It will now be very damaging for companies not to submit their contribution to the provident fund of employees in time. Now institutions will not be able to claim tax deduction in their income. In such a situation, institutions and companies will have to deposit money in their employee’s PM account on time. At the same time, the employee will not lose interest on the amount received. This proposal has been presented by Finance Minister Nirmala Sitharaman in Budget 2021. At present, an organized sector employee pays 12 per cent of his basic salary as compulsory Employees Provident Fund (EPF) every month and a matching amount is contributed by the employer. Out of the employer’s contribution, 8.33 percent goes towards pension contribution, but this amount is ₹ 1,250 per month. The remaining 3.67 percent goes to provident fund. While EPFO receives an EPS contribution of approximately ₹ 36,000 crore per year from over 60 million subscribers, 2. There are more than 3 million pensioners, who get a pension of ₹ 1,000 every month. However, his contribution to PF is less than a quarter of it.
How does the interest calculation on EPF deposit happen?

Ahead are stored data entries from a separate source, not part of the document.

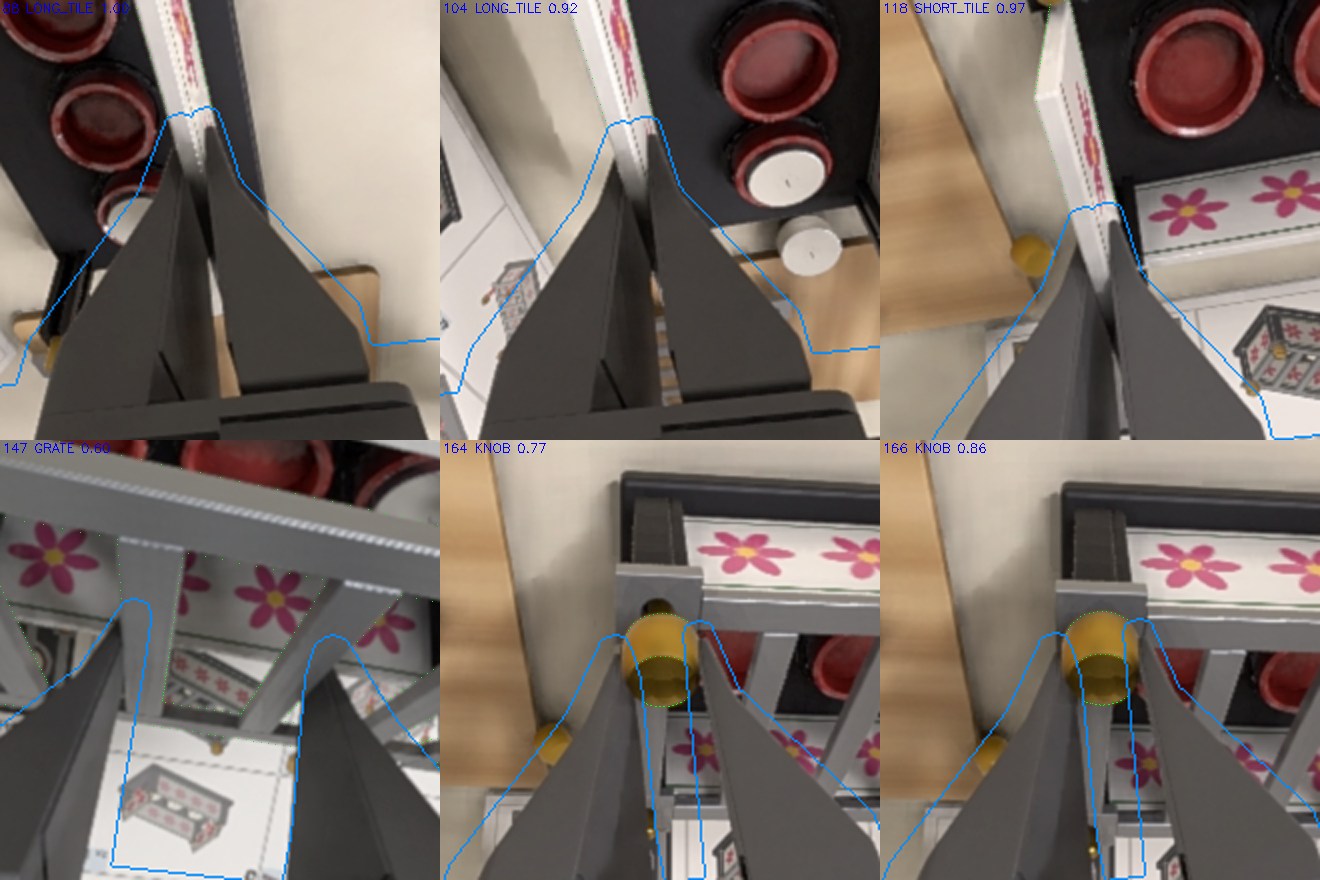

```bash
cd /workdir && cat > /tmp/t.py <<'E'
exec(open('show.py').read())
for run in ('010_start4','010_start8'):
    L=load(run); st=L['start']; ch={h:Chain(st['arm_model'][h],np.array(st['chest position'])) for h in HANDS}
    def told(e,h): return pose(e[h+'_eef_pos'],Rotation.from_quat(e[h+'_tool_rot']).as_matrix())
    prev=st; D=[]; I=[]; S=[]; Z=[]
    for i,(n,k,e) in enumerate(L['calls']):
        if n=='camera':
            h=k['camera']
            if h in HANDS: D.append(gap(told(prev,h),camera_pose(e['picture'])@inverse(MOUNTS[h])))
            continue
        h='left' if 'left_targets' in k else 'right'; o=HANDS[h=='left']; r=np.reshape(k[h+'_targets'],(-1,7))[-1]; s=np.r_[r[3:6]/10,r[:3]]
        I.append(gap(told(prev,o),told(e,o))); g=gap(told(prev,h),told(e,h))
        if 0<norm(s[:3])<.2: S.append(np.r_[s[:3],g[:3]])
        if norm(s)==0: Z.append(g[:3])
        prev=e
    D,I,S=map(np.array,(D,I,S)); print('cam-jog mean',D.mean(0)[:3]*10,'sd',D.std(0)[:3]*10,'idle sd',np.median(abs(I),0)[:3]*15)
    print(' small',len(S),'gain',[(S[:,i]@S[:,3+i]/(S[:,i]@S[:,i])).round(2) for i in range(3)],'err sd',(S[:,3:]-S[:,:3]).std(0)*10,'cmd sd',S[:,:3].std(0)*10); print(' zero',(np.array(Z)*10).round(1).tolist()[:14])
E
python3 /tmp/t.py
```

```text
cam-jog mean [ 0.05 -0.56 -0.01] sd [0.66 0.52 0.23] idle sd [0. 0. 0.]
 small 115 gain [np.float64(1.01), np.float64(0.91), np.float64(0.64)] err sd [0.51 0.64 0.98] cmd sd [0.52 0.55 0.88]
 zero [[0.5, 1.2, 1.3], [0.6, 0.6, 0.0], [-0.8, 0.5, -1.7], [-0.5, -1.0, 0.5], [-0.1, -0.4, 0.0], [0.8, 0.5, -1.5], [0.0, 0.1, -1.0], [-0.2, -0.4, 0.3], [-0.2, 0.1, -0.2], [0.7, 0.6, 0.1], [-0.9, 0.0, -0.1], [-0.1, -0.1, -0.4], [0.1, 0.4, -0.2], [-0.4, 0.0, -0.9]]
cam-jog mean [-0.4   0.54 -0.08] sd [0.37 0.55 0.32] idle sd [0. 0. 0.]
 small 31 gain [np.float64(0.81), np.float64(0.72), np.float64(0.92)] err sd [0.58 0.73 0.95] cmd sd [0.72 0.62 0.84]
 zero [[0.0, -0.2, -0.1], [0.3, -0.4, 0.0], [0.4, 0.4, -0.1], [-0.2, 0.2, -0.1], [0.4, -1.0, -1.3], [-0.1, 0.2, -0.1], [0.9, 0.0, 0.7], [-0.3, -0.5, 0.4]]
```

The EPF scheme for April 2020 was to be submitted to companies by 15 May 2020. Once the money was deposited, interest started from June 1, 2020. Explain that the rule is different for delay in submission of contribution and non submission. If the company is late in depositing the money, the employees will get interest from June 1. If you do not deposit money due to financial problem, then you get any interest.
PF interest will be taxed
It is worth noting that in the budget this year, it has been proposed that if the interest received on PF exceeds Rs 2.5 lakh, then it will come under the tax net. Earlier, there is no tax on the interest received on the money deposited in the PF account. Due to which the big earners accumulate large amounts of money. Due to which they used to get tax exemption and good interest till now.
EPFO takes major action, sees bank accounts of 30 establishments who do not deposit contributions
30 establishments which have not deposited contributions to the employees’ provident fund accounts have come under the target of the Employees Provident Fund Organization. A recovery notice of Rs seven crore has been issued to the Indian Turpentine Resins (ITR) factory which has been closed for 15 years. The notice has also been issued to the liquidator posted from the Bombay High Court of Fatehganj Western’s Synthetic and Chemical Limited. The Basic Education Officer of Moradabad has also been issued a recovery notice. The Employees Provident Fund Organization monitors the amount deposited in the Provident Fund of employees working in private and government offices in Bareilly and Moradabad. After the Kovid period, once again the department has speeded up the recovery. Establishments are being asked to deposit money in the accounts of employees on time. At the same time, the original outstanding of the ITR factory is about 2. 77 crores. From 1976 to October 2004 nearly seven crores have been reached with outstanding interest. The notice has been sent to the office of Commissioner of Bareilly, Ranvir Prasad. According to Ankur Gupta, Commissioner of the Employees Provident Fund Organization, notices are issued to private and government institutions for not depositing timely contributions to the accounts of employees. The accounts are seized and send arrest warrants.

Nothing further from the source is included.